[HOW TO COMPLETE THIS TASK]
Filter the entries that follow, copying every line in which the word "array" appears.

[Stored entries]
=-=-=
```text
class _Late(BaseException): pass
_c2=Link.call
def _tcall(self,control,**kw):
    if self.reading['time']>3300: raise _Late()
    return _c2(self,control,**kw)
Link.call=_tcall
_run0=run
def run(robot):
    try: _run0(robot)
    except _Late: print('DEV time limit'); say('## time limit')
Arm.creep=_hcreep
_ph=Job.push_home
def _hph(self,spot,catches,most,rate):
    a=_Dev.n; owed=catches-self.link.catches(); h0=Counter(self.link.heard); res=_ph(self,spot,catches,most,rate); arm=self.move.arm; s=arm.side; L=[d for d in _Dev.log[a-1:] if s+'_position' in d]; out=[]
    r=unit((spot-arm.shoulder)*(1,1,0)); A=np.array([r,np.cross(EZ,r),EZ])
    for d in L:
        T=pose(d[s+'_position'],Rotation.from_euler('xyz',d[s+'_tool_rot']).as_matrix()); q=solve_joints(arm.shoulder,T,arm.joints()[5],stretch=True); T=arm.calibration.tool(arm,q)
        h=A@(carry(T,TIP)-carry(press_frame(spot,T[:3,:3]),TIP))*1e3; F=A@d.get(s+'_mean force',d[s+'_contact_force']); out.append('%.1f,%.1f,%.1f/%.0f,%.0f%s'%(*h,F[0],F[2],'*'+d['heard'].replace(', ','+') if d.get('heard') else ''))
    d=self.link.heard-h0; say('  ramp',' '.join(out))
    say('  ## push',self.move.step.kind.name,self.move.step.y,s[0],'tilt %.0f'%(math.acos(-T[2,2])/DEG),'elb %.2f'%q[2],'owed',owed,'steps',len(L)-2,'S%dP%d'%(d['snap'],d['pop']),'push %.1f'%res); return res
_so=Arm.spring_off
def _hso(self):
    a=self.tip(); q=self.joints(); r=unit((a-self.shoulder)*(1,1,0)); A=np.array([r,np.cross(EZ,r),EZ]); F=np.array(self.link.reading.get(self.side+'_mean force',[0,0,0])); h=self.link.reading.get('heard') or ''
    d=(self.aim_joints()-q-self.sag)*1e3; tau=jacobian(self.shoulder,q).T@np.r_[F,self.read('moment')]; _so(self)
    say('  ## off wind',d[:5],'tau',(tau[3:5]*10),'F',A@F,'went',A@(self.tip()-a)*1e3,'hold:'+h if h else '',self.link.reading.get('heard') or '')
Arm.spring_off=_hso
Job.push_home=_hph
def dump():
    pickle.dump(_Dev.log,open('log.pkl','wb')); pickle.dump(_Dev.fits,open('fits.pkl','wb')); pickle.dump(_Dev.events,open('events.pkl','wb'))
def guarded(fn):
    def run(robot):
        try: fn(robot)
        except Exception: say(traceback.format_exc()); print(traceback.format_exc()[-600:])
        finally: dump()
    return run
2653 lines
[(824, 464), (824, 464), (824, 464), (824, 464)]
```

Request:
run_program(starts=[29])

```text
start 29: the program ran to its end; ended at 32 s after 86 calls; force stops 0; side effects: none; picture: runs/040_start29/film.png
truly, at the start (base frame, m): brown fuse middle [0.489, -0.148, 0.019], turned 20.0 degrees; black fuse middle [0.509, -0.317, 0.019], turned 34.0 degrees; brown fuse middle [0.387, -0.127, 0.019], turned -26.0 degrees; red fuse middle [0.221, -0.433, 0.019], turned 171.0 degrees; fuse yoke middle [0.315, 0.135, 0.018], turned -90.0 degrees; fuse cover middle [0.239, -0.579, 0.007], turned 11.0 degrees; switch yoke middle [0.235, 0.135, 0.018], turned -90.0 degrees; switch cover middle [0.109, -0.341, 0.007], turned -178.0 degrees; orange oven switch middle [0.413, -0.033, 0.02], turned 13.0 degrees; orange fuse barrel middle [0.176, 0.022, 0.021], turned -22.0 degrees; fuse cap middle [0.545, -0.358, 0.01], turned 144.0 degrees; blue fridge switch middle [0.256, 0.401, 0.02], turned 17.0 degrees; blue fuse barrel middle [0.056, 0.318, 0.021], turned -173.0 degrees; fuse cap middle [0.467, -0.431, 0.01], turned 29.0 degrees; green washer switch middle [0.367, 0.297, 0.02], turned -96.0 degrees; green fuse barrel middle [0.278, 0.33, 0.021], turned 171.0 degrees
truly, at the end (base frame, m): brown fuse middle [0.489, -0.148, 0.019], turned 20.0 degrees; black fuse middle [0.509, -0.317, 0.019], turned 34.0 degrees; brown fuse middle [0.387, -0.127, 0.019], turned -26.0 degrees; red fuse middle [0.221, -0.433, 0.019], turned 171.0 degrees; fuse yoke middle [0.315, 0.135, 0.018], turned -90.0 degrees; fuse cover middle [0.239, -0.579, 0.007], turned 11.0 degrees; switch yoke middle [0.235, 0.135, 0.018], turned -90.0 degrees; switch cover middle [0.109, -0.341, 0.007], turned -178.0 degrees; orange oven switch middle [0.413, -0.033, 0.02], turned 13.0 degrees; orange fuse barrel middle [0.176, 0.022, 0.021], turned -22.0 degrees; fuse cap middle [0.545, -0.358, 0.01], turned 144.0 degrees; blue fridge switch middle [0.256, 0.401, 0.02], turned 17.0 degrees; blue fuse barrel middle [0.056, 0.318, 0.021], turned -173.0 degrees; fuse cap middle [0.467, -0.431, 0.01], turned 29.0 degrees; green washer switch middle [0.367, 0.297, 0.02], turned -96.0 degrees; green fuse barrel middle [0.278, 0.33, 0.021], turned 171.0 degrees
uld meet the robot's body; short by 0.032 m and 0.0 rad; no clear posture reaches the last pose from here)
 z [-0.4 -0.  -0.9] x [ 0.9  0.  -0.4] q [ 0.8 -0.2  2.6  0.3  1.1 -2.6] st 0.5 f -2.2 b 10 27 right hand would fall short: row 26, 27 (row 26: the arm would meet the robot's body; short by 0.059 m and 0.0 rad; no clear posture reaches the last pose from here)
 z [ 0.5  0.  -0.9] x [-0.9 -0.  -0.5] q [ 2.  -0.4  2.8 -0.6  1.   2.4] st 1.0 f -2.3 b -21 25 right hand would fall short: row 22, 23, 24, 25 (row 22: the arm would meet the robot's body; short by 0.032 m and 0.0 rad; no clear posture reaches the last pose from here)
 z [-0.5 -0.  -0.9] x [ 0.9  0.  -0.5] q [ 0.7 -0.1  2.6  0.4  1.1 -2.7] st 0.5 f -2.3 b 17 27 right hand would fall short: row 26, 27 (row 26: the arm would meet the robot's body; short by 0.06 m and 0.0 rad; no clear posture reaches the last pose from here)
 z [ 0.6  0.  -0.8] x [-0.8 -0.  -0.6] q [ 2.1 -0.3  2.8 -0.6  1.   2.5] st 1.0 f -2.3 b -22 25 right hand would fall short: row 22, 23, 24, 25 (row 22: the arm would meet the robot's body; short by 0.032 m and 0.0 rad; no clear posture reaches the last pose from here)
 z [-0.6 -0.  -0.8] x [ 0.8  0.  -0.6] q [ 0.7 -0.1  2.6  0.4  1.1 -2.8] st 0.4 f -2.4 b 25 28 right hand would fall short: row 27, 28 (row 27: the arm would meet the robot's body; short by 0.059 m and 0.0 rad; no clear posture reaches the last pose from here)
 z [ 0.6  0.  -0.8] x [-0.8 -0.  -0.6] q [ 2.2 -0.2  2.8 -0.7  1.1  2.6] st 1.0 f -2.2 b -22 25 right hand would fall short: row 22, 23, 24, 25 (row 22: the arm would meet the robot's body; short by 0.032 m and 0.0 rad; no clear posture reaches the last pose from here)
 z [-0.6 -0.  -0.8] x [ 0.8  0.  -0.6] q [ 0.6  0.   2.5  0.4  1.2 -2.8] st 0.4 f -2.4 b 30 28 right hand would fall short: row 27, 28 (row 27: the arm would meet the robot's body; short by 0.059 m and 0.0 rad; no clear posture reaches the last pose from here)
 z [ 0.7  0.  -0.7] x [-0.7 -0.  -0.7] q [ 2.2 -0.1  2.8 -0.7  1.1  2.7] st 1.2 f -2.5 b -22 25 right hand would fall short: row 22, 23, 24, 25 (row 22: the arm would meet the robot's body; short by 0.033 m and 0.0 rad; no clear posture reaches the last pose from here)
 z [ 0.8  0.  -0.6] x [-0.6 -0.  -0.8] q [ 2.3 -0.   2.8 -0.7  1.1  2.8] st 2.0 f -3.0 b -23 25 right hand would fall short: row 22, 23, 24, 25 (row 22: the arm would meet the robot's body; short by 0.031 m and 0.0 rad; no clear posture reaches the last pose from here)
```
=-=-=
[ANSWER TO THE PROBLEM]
    r=unit((spot-arm.shoulder)*(1,1,0)); A=np.array([r,np.cross(EZ,r),EZ])
    a=self.tip(); q=self.joints(); r=unit((a-self.shoulder)*(1,1,0)); A=np.array([r,np.cross(EZ,r),EZ]); F=np.array(self.link.reading.get(self.side+'_mean force',[0,0,0])); h=self.link.reading.get('heard') or ''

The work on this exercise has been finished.